Talking is my livelihood. There are three ways that I ruin a conversation:

1. I talk too much about myself.

Conversations should be back and forth. A great conversation should be 50 percent you and 50 percent them. Some of my greatest conversations have been 30 percent me and 70 percent them.

To eliminate this, I ask questions. I try to ask two or three questions at the beginning of a conversation. It sets the tone of “them” not “me.”

2. I turn the conversation back to me.

I’m too good at this. Someone describes a difficulty they experienced and I say, “That’s terrible, I went through the same thing.” Then 70 percent of the conversation becomes my problem.

The Spirit now puts a hindrance in my thoughts when I switch a conversation. It sounds something like, “Stop that!” Not audible words, but clearly God.

I now pray in the morning to be led by the Spirit and not my desire to talk about myself.

1. I take umbrage.

HHHHMMMHHM – umbrage. It means that I get upset at something said to me.

In every conversation, something critical of you, something with which you disagree, or something blatantly untrue, will be said. Calm yourself. Don’t let the devil of defensiveness take over.

Now the “serene” you speaks grace – returning a compliment for insult, deflecting for peace, or even agreeing with them (if it is true).

_________

Great conversations end in grace.

It is a discipline of the Spirit to converse while sensing the Spirit within. When I am “aware myself of the Spirit’s presence,” I get a sense of what the conversation is about and how to respond in truth and love.

The culture emphasizes “telling your story” – or talking about yourself.

Conversations aren’t about us but about Jesus.
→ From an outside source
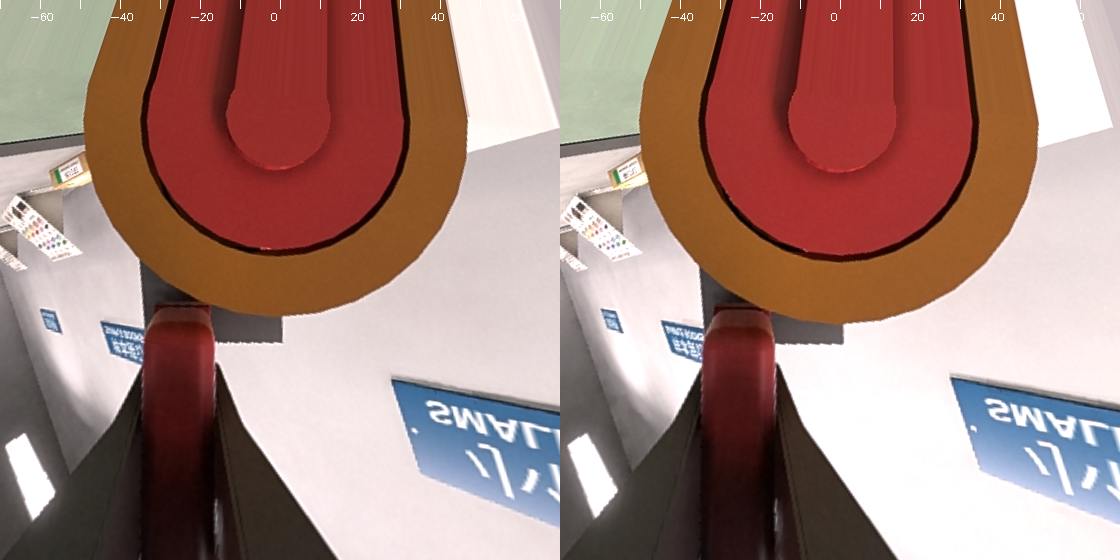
In each conversation, as representatives of Christ, we plant seeds of His kingdom. I try to start each conversation by asking God, “Let me sense what You want me to say.”

I still talk too much, change the storyline to myself, and get upset at something said.

Last week a man in his 30s came up to me and said, “When I was a teenager you told me that I could do anything that I wanted to do. I’ve never forgotten what you said. It has given me a lot of confidence.”

I didn’t remember the conversation. Evidently, it was one of my best!

However, I do remember my biology teacher in high school saying to me – after I received, in my case, an almost extinct A+:  “You know, Grant, if you focus more, you can do anything that you want to do.”

One of her best conversations. I doubt if she remembered it. I did and I repeat it often.